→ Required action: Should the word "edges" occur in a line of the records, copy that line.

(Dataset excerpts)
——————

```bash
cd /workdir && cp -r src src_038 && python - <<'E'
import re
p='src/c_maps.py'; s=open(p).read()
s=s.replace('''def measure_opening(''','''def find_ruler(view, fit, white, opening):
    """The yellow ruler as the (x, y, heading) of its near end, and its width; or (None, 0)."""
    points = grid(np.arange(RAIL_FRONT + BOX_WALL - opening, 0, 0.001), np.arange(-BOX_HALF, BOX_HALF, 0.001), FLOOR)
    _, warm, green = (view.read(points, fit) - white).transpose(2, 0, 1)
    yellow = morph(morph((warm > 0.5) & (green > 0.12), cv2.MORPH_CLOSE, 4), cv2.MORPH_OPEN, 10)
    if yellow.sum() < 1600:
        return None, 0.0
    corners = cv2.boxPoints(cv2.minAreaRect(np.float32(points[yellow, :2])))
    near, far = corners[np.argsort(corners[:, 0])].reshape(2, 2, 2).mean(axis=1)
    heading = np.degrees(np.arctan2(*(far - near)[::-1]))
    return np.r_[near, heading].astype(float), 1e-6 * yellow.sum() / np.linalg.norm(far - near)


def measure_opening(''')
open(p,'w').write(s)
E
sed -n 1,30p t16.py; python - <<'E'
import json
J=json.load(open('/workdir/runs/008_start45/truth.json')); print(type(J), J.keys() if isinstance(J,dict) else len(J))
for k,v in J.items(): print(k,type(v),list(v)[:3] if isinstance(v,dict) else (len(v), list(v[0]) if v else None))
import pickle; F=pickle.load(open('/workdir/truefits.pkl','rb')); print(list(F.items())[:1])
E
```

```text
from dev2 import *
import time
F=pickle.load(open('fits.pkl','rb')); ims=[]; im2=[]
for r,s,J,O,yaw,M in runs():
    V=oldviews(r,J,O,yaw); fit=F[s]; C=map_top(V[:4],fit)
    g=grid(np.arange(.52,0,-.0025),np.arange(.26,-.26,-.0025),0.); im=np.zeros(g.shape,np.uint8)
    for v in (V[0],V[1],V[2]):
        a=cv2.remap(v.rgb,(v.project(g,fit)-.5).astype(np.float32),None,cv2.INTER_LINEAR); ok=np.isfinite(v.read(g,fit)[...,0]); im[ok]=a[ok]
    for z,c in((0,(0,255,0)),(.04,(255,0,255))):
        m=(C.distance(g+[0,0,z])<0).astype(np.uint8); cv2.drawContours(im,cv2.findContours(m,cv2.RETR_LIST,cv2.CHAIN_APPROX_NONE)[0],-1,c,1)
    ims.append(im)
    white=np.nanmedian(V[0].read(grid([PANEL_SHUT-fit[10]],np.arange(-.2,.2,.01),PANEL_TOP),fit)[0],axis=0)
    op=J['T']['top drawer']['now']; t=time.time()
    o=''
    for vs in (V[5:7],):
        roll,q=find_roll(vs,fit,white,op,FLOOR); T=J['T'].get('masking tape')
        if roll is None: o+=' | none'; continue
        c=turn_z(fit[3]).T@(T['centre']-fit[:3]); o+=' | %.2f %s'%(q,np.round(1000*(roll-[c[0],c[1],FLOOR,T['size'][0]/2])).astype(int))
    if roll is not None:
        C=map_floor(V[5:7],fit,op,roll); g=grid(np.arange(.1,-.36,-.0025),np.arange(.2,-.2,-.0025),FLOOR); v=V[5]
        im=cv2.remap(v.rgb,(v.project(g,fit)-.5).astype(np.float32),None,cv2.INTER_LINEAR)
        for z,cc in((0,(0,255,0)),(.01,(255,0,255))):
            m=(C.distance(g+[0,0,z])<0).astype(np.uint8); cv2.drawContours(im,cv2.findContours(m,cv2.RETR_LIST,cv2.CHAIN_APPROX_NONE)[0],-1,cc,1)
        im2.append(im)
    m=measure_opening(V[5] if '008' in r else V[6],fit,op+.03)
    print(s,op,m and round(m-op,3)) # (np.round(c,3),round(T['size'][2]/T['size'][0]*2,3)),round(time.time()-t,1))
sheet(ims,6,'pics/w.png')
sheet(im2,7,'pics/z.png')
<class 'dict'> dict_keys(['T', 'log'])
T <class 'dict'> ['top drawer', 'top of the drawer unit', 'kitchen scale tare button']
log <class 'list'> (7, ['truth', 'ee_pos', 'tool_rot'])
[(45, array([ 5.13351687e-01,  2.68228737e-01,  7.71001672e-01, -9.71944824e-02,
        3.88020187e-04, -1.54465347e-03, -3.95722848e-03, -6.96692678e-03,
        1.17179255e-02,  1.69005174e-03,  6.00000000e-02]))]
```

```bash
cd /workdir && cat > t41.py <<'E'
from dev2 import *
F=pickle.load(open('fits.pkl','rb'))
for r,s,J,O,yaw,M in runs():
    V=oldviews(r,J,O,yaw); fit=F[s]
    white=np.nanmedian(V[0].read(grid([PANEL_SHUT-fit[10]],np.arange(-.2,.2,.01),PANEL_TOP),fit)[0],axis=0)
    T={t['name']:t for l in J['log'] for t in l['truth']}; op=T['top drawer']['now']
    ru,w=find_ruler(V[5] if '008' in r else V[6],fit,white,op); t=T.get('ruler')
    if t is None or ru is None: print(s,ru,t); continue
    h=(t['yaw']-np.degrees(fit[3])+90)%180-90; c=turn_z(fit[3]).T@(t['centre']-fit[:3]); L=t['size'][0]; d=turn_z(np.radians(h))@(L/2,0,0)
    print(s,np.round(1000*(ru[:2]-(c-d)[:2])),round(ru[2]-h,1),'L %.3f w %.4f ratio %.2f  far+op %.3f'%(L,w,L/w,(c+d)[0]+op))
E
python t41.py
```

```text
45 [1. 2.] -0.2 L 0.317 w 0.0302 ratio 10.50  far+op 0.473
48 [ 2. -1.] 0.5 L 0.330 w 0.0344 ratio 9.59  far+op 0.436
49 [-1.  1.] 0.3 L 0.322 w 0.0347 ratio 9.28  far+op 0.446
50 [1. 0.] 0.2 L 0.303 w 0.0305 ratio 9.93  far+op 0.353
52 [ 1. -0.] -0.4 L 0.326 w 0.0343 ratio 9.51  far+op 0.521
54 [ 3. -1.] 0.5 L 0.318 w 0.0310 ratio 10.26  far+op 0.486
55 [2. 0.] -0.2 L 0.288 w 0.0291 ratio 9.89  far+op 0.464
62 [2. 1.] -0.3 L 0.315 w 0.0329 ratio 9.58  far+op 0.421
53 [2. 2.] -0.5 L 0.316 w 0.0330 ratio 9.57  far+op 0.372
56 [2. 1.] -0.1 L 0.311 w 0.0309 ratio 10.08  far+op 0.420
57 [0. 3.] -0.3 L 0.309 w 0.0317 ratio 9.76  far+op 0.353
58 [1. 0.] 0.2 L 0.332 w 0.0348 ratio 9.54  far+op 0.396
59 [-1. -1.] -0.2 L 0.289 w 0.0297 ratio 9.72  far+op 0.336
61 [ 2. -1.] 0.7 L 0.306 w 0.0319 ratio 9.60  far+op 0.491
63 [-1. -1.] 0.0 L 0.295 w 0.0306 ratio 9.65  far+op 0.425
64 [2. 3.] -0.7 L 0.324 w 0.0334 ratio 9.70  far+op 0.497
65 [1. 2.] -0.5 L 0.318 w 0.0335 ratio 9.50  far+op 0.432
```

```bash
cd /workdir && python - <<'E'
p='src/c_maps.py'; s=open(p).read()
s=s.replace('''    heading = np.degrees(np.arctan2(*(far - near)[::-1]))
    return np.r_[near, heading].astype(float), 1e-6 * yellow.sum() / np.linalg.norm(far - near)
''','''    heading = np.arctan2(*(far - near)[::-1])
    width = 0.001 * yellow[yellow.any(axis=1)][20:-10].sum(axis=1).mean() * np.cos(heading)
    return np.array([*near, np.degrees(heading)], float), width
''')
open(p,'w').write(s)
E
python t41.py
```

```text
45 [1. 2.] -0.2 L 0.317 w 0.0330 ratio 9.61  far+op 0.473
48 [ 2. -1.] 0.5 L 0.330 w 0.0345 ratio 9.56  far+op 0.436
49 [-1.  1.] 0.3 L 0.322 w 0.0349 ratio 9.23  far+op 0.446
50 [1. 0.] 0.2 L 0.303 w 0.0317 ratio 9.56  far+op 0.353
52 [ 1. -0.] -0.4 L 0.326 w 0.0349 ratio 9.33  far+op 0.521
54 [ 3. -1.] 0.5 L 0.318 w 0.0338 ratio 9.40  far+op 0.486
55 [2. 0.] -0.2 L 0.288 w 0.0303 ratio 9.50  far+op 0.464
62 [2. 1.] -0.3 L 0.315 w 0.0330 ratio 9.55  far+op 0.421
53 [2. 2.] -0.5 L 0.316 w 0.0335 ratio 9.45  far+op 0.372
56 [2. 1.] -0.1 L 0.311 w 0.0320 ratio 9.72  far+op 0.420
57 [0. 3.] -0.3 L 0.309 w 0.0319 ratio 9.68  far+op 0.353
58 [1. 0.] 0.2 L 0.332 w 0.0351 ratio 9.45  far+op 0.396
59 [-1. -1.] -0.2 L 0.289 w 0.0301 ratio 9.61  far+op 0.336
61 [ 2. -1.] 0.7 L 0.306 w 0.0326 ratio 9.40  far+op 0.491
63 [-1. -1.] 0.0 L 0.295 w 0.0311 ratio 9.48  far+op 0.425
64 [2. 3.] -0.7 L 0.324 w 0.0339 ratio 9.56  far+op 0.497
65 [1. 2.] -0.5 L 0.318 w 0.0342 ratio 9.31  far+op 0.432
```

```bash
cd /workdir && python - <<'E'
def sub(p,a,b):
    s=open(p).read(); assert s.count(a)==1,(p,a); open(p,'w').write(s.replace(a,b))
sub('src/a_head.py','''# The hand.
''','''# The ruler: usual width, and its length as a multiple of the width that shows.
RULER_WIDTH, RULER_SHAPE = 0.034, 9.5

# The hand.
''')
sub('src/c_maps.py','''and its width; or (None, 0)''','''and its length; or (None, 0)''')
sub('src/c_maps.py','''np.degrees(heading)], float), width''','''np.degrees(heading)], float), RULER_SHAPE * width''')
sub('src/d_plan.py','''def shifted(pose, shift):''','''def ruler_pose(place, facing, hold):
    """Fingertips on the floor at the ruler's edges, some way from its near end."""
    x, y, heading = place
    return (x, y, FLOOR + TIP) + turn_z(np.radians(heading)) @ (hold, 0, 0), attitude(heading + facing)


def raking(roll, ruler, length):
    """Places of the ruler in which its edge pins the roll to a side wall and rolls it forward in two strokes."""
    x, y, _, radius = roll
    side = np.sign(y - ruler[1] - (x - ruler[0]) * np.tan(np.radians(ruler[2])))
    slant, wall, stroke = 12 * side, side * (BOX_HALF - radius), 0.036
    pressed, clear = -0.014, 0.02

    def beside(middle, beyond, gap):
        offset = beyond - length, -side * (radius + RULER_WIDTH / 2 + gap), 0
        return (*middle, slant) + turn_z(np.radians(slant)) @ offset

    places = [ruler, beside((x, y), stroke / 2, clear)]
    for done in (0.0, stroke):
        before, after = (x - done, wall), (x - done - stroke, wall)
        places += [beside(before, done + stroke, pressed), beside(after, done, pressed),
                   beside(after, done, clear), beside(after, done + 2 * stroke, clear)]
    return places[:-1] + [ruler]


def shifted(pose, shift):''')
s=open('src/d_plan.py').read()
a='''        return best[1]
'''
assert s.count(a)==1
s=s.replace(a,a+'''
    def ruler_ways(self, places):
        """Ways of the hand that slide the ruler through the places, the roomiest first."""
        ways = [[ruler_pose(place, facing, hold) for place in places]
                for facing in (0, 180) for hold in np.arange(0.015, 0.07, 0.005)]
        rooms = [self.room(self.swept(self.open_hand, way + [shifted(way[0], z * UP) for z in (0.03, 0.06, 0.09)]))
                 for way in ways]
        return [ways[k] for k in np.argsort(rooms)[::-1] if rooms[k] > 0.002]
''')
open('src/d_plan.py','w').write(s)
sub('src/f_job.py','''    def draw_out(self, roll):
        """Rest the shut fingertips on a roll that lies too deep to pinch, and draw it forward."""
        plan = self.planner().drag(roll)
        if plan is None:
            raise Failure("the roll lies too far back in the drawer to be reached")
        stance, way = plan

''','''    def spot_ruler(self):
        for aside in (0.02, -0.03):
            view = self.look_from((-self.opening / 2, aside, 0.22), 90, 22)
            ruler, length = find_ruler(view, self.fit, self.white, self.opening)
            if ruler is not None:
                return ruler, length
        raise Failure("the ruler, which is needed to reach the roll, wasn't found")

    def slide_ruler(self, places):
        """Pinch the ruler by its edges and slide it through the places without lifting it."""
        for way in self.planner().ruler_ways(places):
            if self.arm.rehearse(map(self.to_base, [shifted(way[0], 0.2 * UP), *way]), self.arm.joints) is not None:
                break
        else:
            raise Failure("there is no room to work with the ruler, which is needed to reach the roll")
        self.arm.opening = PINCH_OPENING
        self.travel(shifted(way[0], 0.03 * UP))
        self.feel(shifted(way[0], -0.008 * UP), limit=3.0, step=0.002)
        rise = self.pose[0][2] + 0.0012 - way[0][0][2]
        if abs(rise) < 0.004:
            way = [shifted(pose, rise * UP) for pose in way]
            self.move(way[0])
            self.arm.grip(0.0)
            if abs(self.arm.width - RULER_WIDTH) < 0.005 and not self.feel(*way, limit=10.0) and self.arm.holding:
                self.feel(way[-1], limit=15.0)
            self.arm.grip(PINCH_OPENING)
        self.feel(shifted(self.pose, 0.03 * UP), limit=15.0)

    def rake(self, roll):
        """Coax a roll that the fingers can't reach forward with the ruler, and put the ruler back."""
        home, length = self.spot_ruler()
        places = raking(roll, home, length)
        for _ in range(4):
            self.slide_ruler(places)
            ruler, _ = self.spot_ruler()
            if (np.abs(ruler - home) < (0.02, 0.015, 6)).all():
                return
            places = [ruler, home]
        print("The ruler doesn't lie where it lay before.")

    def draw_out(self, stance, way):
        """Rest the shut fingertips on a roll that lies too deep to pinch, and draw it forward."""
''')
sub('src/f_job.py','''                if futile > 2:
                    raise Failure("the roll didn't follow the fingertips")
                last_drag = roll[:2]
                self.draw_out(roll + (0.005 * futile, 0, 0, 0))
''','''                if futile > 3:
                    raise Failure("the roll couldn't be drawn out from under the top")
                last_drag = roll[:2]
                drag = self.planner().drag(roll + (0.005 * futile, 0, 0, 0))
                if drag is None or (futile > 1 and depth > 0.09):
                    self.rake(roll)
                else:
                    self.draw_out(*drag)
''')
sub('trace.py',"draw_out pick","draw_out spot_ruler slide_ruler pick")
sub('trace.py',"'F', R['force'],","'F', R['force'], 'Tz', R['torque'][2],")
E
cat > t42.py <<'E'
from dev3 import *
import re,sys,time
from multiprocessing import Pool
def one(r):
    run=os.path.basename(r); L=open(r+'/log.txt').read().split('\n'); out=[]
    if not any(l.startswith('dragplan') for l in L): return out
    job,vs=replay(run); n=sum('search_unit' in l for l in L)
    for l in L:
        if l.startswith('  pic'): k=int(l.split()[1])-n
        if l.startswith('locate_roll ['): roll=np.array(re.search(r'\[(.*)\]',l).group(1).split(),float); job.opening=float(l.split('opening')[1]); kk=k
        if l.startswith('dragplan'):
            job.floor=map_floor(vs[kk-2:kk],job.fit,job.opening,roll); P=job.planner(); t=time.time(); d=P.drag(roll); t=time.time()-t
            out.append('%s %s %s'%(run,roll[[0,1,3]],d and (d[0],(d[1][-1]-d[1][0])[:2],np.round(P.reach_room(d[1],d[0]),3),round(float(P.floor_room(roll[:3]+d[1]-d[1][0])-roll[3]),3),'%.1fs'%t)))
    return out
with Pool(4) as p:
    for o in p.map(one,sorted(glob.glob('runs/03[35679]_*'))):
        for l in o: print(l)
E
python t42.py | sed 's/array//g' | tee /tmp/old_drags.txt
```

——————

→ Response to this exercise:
    """Fingertips on the floor at the ruler's edges, some way from its near end."""
        """Pinch the ruler by its edges and slide it through the places without lifting it."""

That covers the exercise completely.